Remember that the tax rate only applies to income within the applicable range. This is the case regardless of filing status. For example, a married (filing jointly) couple with $100,000 of taxable income will not pay tax at the full 22% (or $22,000). The first $22,000 of income is taxed at 10% ($2,200), the next $67,450 is taxed at 12% ($8,094), and the last $10,550 is taxed at 22% ($2,321). This adds up to a total tax bill of $12,615.

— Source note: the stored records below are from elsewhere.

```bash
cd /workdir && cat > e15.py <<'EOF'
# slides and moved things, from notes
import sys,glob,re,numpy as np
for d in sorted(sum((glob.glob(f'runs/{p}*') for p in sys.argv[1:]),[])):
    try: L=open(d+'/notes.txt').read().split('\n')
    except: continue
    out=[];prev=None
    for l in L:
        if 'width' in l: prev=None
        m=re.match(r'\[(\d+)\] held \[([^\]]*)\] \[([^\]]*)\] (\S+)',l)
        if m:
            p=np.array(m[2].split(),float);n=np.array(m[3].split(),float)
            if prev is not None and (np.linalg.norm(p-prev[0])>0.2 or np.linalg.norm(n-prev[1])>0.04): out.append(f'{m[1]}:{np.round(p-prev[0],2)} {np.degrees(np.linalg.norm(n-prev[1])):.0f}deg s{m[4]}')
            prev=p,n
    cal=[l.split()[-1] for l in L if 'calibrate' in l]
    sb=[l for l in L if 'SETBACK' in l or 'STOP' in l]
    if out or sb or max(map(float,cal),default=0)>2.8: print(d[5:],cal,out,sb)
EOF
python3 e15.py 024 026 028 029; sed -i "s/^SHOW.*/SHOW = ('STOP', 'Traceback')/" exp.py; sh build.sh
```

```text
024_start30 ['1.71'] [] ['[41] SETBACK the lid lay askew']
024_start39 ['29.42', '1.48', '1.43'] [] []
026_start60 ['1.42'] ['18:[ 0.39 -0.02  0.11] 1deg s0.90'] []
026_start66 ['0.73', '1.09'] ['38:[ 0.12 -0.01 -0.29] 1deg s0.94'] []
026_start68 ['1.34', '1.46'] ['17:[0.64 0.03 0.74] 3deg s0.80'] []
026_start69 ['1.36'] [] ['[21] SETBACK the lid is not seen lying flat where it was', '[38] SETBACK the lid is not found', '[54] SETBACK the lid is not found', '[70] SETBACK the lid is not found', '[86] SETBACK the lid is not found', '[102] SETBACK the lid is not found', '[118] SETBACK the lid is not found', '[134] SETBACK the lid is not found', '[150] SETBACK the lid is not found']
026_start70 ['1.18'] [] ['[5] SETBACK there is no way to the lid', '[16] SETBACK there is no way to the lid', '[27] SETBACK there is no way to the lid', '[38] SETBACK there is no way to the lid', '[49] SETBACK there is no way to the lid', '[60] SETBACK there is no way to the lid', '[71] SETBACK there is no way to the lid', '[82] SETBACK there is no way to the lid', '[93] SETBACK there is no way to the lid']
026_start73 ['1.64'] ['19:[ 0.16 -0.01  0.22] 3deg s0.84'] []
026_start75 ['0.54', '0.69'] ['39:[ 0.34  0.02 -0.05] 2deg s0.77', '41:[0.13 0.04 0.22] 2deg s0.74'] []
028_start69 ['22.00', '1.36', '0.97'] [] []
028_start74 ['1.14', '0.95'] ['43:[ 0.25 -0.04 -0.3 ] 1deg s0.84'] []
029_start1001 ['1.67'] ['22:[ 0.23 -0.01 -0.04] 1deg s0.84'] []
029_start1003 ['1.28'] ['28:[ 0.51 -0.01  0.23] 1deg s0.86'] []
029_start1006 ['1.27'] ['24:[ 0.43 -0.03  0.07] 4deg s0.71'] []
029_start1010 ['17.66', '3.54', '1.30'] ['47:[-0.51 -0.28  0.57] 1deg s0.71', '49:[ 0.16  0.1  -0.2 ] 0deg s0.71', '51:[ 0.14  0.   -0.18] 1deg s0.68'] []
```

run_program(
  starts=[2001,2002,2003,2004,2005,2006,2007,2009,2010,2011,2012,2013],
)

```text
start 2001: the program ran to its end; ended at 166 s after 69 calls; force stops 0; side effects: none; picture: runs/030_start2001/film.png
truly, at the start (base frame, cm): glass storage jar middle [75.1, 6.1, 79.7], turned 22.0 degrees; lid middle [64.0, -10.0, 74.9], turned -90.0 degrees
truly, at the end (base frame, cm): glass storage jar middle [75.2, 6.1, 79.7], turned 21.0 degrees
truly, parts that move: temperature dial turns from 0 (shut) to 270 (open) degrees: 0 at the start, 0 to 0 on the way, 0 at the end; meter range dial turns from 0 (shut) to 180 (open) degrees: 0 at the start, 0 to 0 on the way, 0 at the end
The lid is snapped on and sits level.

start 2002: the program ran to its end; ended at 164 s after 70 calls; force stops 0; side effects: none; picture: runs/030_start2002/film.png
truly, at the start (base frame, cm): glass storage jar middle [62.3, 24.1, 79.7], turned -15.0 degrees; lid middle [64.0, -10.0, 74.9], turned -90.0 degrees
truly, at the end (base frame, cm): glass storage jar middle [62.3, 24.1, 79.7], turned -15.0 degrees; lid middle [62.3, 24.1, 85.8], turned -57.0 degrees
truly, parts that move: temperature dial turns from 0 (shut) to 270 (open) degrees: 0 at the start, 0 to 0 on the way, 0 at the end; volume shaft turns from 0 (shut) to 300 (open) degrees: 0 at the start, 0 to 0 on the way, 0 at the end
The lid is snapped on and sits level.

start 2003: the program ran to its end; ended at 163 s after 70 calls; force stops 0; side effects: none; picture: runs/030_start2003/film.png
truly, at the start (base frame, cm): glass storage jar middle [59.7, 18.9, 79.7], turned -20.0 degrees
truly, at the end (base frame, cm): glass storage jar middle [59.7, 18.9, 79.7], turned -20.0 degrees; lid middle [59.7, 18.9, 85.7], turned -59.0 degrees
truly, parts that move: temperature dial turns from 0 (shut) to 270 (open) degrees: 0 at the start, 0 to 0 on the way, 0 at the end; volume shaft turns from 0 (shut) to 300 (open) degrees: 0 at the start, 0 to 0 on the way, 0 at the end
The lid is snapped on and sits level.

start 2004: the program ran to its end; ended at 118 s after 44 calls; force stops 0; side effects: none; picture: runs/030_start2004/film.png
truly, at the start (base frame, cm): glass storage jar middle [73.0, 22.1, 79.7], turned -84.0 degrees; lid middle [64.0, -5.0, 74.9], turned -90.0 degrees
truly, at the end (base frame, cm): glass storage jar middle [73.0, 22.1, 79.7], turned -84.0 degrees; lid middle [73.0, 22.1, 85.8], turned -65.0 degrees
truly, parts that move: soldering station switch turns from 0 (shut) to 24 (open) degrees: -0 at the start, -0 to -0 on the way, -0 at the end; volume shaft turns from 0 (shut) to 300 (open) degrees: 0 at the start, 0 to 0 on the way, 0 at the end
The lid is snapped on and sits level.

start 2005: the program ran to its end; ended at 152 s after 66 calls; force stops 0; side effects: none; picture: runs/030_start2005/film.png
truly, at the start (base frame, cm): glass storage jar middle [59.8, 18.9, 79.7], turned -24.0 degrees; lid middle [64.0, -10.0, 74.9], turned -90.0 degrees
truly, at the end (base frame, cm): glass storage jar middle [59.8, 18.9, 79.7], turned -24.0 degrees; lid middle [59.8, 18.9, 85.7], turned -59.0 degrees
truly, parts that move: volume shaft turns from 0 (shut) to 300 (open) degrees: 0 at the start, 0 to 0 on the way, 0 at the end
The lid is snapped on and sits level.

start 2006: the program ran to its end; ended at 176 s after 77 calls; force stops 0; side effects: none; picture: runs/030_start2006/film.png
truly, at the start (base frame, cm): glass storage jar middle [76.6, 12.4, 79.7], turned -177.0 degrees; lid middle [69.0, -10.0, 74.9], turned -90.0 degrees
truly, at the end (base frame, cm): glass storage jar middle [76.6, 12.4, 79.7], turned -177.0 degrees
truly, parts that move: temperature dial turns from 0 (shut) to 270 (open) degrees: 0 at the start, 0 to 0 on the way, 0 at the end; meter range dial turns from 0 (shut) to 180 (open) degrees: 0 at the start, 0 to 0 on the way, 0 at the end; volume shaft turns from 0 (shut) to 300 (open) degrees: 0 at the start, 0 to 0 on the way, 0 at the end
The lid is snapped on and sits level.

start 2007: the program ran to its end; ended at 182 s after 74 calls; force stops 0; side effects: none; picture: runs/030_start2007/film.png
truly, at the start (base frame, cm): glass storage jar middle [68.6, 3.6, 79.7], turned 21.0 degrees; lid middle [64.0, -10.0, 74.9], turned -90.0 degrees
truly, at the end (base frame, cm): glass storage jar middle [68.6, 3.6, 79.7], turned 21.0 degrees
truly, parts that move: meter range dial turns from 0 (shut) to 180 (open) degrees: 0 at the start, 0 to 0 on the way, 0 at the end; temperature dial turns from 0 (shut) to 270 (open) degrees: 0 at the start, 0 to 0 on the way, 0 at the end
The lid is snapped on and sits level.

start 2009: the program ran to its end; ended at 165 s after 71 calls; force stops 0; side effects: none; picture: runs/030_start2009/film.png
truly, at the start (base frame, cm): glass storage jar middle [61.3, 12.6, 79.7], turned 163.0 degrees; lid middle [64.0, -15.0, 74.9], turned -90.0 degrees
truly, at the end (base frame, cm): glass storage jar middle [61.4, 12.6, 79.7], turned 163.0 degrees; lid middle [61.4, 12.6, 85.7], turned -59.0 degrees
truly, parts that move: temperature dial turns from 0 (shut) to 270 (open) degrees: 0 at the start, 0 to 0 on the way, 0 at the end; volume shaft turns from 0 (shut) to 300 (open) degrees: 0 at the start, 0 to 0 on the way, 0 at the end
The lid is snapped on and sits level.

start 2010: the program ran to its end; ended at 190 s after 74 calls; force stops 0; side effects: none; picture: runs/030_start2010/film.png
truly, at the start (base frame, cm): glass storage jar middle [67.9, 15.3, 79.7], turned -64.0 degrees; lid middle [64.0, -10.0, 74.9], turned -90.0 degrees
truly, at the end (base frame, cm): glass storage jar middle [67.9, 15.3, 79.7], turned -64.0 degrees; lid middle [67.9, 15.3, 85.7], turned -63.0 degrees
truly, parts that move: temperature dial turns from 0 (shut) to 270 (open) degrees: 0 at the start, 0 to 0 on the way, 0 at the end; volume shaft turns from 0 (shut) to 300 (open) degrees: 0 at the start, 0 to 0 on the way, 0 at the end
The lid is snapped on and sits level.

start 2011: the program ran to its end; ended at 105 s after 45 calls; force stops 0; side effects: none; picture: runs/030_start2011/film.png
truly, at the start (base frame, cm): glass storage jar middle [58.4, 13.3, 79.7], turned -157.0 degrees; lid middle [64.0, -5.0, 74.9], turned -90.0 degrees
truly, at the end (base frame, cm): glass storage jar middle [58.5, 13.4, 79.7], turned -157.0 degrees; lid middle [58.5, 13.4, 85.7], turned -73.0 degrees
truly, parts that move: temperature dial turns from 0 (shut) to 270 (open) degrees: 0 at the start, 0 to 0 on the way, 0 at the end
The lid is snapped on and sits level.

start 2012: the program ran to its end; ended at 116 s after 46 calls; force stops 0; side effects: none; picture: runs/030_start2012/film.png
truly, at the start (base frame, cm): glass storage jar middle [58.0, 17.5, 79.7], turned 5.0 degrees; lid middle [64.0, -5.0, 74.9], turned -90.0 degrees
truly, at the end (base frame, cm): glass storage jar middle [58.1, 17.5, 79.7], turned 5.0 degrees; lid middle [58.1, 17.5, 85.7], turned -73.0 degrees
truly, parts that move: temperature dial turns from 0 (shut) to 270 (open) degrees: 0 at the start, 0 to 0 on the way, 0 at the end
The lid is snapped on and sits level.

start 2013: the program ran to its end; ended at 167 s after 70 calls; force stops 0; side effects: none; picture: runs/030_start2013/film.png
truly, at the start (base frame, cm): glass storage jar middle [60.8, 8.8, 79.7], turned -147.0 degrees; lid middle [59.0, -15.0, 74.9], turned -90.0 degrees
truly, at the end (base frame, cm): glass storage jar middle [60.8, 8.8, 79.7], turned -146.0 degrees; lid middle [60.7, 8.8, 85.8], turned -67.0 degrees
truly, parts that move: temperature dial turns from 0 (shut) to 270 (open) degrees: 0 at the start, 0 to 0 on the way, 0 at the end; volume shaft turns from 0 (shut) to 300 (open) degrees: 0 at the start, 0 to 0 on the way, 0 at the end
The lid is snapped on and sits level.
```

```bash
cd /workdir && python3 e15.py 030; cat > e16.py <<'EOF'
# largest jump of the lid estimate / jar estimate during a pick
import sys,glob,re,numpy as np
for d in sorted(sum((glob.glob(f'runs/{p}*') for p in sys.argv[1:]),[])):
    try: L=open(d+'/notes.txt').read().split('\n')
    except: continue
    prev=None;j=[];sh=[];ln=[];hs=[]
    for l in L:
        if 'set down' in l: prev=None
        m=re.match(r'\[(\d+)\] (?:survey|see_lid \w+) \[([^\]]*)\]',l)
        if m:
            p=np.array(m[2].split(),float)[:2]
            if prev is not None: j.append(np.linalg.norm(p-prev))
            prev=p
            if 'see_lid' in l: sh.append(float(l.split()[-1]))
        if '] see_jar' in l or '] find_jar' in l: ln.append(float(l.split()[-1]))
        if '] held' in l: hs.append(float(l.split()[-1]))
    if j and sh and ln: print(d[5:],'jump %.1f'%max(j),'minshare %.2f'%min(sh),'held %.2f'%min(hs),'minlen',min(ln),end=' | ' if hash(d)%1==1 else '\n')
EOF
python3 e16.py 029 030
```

For 2023, the standard deduction amounts are $13,850 for single taxpayers, $27,700 for married couples filing jointly, and $20,800 for heads of household. Taxpayers at least 65 years old and those who are legally blind can claim an additional standard deduction of $1,500 ($1,850 for single or head of household filing status). The additional deduction is doubled if both taxpayers are 65 or older, or legally blind.

Planning Ahead

The current tax rates created under the Tax Cuts and Jobs Act of 2017 are only temporary—they are set to expire after 2025. Unless Congress acts, starting in 2026, the tax rates will revert to: 10%, 15%, 25%, 28%, 33%, 35%, and 39.6%.

The future of the federal income tax code is always uncertain in Washington. However, the current national debt is over $31 trillion, and budget deficits are still more than $1 trillion annually. So how likely is it that Congress will lower income taxes anytime soon?

Tax planning is all about thinking ahead, and long-term tax minimization should be part of everyone’s financial plan. It is not too early to start thinking about how to handle your 2023 finances more tax efficiently.


  • Workers age 50 or older in 2023 can save up to $30,000 pretax in an employer-sponsored plan.
  • Social Security recip­ients do not lose benefits based on their earned income after age 66.
  • A couple who had maxed out lifetime gifts in 2022 could give away another $1.72 million in 2023 free of gift taxes.